- Year: 1982–1984
- Period: Contemporary
- Dedication: Péter Eötvös
- Performed: 12 November 1984: Paris
- Scoring: Chamber ensemble

= Mouvement (– vor der Erstarrung) =

Mouvement (– vor der Erstarrung) [Movement (– before freezing)], is a composition for a small ensemble by Helmut Lachenmann, written between 1982 and 1984. The music's use of extended techniques exemplifies the style the composer calls musique concrète instrumentale.

== History ==
The work was composed on a commission of the Ensemble intercontemporain and is dedicated to Péter Eötvös. The work was premiered on 12 November 1984 at the Théâtre du Rond-Point in Paris, by the ensemble conducted by Eötvös. It was published by Breitkopf & Härtel.

The Mouvement (– vor der Erstarrung) refers to the last movements before stiffening in death. The music represents a life of bursts and decomposition. This decomposition is not treated or, worse, celebrated as a natural process, but rather suggested by the fracture of the sound (i.e. by the "melodic" modification of the distortion factor, in the case of percussive events, or by the use of mute, etc.).

At the beginning, there seems to be no connection between the notes played. Almost all of them are separate notes, which do not seem to have any connection with each other, similar to John Cage's Atlas Eclipticalis (1962). The sound image is mainly silent. During the first minutes this alienating effect persists; it is amplified by the fact that an instrument is sometimes turned on in the traditional way, at other times instruments are electronically amplified, at other times not, and at other times the composer allows an instrument to be played in a way that the composer himself has devised.

Slowly but surely they are no longer separate tones/notes but tones/notes series within an instrument; it happens more and more often. Also, ensemble players enter, until after sixteen minutes everything starts to coincide. A timbre is created that is known from Classical music, even a measure format seems to be present. However, this interaction is of short duration. After the interplay everything falls apart again and the piece ends as the beginning, more silence than music. There is no final chord and there is not even a final note. The work just stops.

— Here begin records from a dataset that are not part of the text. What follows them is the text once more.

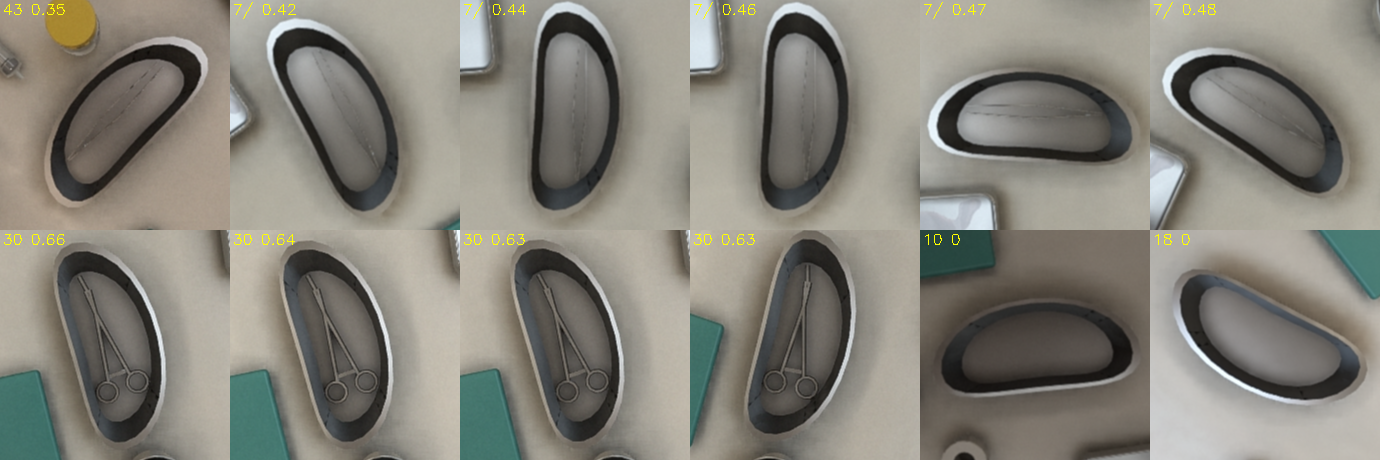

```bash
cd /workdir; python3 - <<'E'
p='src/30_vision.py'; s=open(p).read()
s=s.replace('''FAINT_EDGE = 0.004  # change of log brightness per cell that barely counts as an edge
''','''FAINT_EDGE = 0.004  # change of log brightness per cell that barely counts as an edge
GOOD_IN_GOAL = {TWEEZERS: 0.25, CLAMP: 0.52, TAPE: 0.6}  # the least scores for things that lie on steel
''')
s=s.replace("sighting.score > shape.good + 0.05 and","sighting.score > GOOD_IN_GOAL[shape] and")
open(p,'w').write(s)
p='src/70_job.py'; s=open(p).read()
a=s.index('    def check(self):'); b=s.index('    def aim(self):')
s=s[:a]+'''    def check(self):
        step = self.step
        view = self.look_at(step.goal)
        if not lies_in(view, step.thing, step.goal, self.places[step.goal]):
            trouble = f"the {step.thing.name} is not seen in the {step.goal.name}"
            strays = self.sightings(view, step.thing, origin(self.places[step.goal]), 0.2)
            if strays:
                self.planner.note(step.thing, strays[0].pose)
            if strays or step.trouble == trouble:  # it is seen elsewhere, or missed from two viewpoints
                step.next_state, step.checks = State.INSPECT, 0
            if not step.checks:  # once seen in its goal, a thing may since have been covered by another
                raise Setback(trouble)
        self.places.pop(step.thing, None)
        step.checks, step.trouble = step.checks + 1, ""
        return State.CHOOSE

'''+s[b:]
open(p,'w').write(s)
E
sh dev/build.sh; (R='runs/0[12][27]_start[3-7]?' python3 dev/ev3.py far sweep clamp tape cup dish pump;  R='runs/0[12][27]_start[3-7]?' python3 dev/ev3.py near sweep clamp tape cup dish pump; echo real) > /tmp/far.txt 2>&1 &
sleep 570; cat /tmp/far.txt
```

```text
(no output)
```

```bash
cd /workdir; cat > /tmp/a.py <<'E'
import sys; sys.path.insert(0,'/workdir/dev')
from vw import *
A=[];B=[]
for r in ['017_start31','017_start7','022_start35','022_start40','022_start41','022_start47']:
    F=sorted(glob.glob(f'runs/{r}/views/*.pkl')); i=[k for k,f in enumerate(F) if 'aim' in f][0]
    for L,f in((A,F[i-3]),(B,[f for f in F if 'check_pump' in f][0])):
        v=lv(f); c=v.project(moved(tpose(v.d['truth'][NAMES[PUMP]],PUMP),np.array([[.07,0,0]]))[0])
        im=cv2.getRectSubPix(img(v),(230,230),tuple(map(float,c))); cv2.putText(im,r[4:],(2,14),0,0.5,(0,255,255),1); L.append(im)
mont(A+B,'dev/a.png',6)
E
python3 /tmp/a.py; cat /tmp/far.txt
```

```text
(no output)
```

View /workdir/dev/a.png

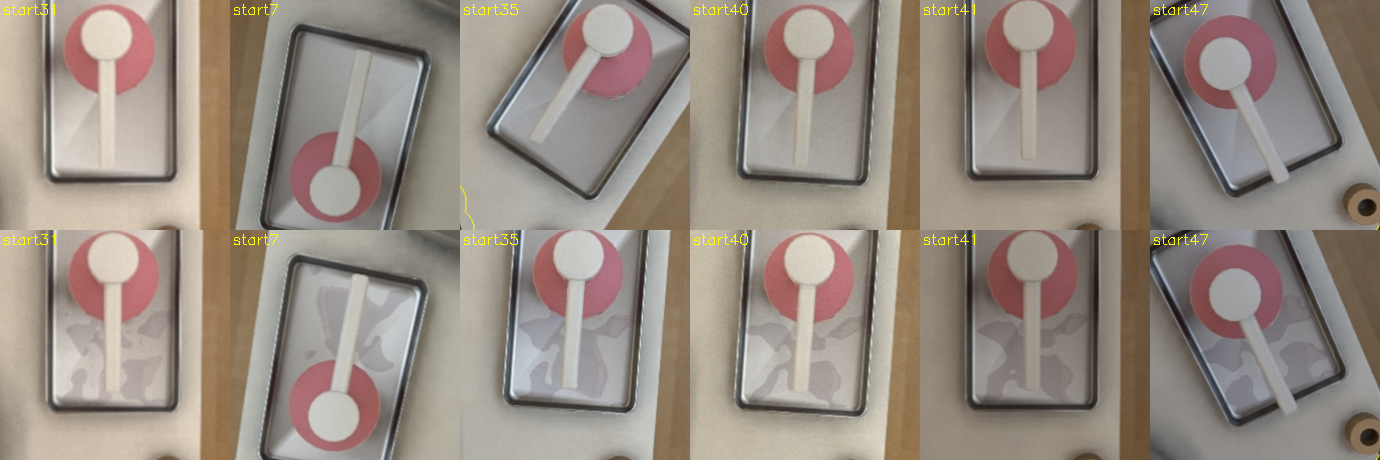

The title can be explained by the fact that the music seems to rise out of nowhere and move. The alternation of tones / notes seems to be based on coincidence, yet the music eventually gets off to a natural start; for example, there are no sudden transitions to more tones / notes or playing together; it happens via an almost natural way. The same applies more or less to the crumbling of the whole; after having been in full swing one brakes off and at the end (?) one comes to a complete standstill (rigidity).

The music is scored for:
- flute, doubling piccolo; alto flute, doubling piccolo; 2 clarinets, 1 doubling bass clarinet,
- 2 trumpets,
- 2 violas, 2 cellos, 1 double bass,
- 3 percussionists: 2 xylorimbas, timpani.

== Recordings ==
- Mouvement (– vor der Erstarrung); Consolation I & II, Klangforum Wien conducted by Hans Zender, Kairos, 1998.
- Schwankungen am Rand; Mouvement; Zwei Gefühle, Ensemble Modern, conducted by Péter Eötvös, ECM Records, 2002.